— Нет, не могу, — говорил инспектор. — На борту — московские товарищи.
Так неожиданно мы помогли инспектору избавиться от неприятных хлопот. Прокурор с участковым уплыли вызывать милицейский катер.
— Черт, надо же тут оказаться утопленнику, — сказал Акакий. — Еще сниться будет.
А ведь опять уже приблизилась ночь. Каким-то коричневым получился сегодня закат над Кубеной, волны на мгновенье показались даже взрыхленной землей — но тут же заплескались о борт, зашуршали тростником.

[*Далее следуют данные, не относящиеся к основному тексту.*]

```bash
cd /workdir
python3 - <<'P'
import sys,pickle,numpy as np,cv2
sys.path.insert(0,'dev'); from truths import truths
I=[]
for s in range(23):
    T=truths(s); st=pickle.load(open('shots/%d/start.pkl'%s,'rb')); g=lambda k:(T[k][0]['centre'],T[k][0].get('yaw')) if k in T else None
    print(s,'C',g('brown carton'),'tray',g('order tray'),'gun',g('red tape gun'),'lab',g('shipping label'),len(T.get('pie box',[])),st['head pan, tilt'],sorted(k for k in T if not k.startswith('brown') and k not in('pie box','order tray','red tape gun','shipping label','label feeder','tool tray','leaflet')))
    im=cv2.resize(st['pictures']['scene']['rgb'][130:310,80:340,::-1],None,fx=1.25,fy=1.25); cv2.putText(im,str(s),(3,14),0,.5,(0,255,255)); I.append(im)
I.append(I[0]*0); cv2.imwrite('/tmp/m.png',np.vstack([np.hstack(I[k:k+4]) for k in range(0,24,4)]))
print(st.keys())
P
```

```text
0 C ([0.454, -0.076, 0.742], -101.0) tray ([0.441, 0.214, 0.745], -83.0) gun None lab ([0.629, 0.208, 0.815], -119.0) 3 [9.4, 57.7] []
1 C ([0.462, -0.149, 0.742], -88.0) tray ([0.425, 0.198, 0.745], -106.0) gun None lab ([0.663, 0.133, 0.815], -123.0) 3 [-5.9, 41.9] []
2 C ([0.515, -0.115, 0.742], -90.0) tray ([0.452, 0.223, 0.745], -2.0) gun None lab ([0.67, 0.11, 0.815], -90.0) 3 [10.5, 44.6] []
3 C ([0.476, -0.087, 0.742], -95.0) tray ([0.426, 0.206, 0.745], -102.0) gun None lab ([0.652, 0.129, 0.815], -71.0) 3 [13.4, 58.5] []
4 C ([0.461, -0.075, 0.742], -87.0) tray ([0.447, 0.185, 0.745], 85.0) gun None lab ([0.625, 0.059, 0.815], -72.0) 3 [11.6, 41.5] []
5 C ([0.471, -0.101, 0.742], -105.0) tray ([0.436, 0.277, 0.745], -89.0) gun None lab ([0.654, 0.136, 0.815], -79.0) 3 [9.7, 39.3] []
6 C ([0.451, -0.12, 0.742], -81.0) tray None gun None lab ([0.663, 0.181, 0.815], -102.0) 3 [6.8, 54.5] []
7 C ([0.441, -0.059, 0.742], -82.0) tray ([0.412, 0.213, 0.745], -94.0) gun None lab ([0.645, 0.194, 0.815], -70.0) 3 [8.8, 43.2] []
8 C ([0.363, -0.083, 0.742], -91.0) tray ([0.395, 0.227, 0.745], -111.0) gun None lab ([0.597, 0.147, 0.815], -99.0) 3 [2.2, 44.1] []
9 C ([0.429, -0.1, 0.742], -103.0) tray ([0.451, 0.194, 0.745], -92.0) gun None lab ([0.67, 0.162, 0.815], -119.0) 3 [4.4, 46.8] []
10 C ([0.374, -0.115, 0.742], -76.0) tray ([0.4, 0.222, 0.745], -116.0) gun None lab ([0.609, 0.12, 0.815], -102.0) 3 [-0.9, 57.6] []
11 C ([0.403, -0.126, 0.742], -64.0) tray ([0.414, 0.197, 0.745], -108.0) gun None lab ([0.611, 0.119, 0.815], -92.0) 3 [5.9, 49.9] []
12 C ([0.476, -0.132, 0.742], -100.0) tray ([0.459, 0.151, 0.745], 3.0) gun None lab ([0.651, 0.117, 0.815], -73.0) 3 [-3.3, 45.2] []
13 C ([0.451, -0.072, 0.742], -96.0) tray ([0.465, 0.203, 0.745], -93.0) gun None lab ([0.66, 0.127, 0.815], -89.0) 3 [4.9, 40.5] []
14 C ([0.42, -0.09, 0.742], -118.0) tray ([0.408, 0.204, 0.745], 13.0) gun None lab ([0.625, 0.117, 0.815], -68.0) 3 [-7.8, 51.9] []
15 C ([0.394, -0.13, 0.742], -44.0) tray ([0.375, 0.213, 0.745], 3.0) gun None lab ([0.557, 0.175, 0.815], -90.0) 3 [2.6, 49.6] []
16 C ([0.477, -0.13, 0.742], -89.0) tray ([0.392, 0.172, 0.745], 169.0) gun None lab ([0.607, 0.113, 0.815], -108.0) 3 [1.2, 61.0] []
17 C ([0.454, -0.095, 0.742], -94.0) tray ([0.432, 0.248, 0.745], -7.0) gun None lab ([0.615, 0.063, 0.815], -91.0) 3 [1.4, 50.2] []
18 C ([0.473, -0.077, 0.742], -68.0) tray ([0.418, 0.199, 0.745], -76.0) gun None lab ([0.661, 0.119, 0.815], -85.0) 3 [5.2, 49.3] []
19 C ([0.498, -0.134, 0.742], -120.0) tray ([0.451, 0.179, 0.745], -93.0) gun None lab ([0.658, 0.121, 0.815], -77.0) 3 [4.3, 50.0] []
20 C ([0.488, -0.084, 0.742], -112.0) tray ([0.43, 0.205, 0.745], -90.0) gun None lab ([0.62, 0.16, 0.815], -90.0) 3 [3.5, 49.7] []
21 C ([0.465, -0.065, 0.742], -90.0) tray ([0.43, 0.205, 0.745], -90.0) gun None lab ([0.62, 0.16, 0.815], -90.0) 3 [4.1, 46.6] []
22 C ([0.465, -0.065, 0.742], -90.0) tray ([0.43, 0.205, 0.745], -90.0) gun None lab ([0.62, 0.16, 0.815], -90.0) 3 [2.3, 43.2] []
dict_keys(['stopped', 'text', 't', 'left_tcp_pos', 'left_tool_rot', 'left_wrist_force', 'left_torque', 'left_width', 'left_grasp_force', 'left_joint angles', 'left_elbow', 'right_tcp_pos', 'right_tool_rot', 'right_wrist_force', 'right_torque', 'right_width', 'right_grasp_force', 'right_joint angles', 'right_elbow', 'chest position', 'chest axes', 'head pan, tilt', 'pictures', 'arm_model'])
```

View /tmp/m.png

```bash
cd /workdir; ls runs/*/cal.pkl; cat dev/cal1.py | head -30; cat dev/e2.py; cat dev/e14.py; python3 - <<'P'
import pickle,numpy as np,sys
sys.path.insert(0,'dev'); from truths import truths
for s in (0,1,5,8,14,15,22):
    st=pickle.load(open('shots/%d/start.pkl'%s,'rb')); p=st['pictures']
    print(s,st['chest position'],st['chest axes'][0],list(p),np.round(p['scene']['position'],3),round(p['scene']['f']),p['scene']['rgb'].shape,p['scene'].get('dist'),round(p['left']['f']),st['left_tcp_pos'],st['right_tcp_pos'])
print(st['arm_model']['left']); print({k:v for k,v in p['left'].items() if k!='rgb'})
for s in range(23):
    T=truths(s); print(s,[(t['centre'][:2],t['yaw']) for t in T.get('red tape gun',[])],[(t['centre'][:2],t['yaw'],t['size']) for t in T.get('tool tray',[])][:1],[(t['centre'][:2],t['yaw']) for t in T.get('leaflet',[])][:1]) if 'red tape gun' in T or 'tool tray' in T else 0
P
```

Мне утопленники не снятся. Один раз я увидел утопленника в Яузе. Он плавал под Богородским мостом, вниз лицом, раскинув полы клетчатого демисезонного пальто.
Мне снятся рыбы.
То вижу я хариуса, выпрыгивающего из-под вишерской волны, то снится язь с речки Ялмы, банька на берегу, в которой я жил. Снятся рыбы и рыбалки: клюющие воду гусиные поплавки, донки со звенящими колокольцами. Снится даже лещовая манная каша, которая хорошо мнется в пальцах и крепко садится на крючок.
Снится голавль, выпрыгивающий за синей стрекозой.
Даже ерши снятся — ерши, выпучившие желтые, безумные от яркого солнечною света глаза, ерши-драконы с растопыренными крыльями-плавниками. На одной иконе с Георгием Победоносцем я видел дракона, у которого были точь-в-точь ершовые плавники…
Мы с Акакием курим на палубе, глядим на звезды, слабые на светлом северном небе. Где-то там и созвездие Рыбы.
— Мне снятся рыбы, — говорю я.
Акакий бросает окурок. Длинной дугой летит он, вспыхивает мгновенной маленькой радугой — и гаснет.
— Добрым людям голые бабы снятся, — говорит Акакий, плюнув за борт.
Нельму все-таки поймали. Одну.
Рано утром подъехал на лодке Очень Опытный, бросил ее на палубу и простился.
Нельма была невелика, но бесконечно соразмерна. Удивительно мощной, лобастой оказалась ее спина, темная, с сизым отливом.
Мы положили нельму на палубу и, как чумные, кружили вокруг, хлопали ее по спине, оглаживали, любовались. С удивлением глядел инспектор на наши пируэты вокруг рыбины.
Меня поразил ее глаз — черно-зеленый, с малахитовыми прожилками.
Строение головы — хищно стремительное, но благородное. Нет такого хладнокровия и жестокости, как у щуки.
Нельма — вообще-то речная рыба. Ни в Чудском, ни в Ладожском, ни в Онежском озерах нет нельмы. Известны только три озера, в которых она живет — Большое Невольничье в Северной Америке, Зайсан в Казахстане и наше Кубенское.
Я попытался определить возраст нельмы по количеству годовых колец на чешуе. Этой нельмине было больше трех лет, или, как обозначают ихтиологи, 3 +.
Я стал потрошить нельму. Какие странные оказались у нее жабры — разветвленные и мягкие на ощупь, замшевые, напомнившие какой-то мох — ягель?
Мы хотели было тут же сварить или зажарить ее, но инспектор не дал. Он сказал, чтобы мы засолили ее и везли в Москву. Мы не стали ломаться, натерли нельму солью, завернули в крафт. В дальнейшем она еще доставила нам хлопот. После плаванья по Кубене мы отправились в Кириллов, где поджидал нас друг — Игорь. Оставив нельму у него досаливаться, мы продолжили путь посуху. А Игорь хватил с нею горя. Она показалась ему настолько ценной, что он не мог спокойно спать, перевешивал ее с места на место, опасаясь противных кирилловских котов.
В Кириллове мы простились с командой катера. Акакий остался пожить немного в деревне под Ферапонтовом, а я через несколько дней отправился обратно на теплоходе «Евгений Преображенский».
После УРа «Преображенскии» показался похожим на огромный торт, белый, сдобный, трехслойный.
— Ты прости, капитан! Ты прости, капитан! — ревел громкоговоритель на верхней палубе.
Туристы, галдя, бросали последний взгляд на Кирилловский монастырь. Он отражался в бирюзовом Сиверском озере, под стенами монастыря на розовых валунах ленились девицы в разноцветных купальниках.
Медленно и величаво разворачивался теплоход, капитан нарочно давал возможность наглядеться на монастырь с разных точек. Скоро монастырь отошел назад, но в заболоченных лугах долго были видны его светлые башни, крытые ржавой жестью.
Попутчики у меня оказались уникальные — вологодский протодьякон и дьякон Кадниковской церкви. Протодьякон был благообразен, с аккуратно подбритой черной бородкой, дьякон же огромен, похож на Льва Толстого — раздутые ноздри, спрятанные в бровях глаза, вельветовая кофта.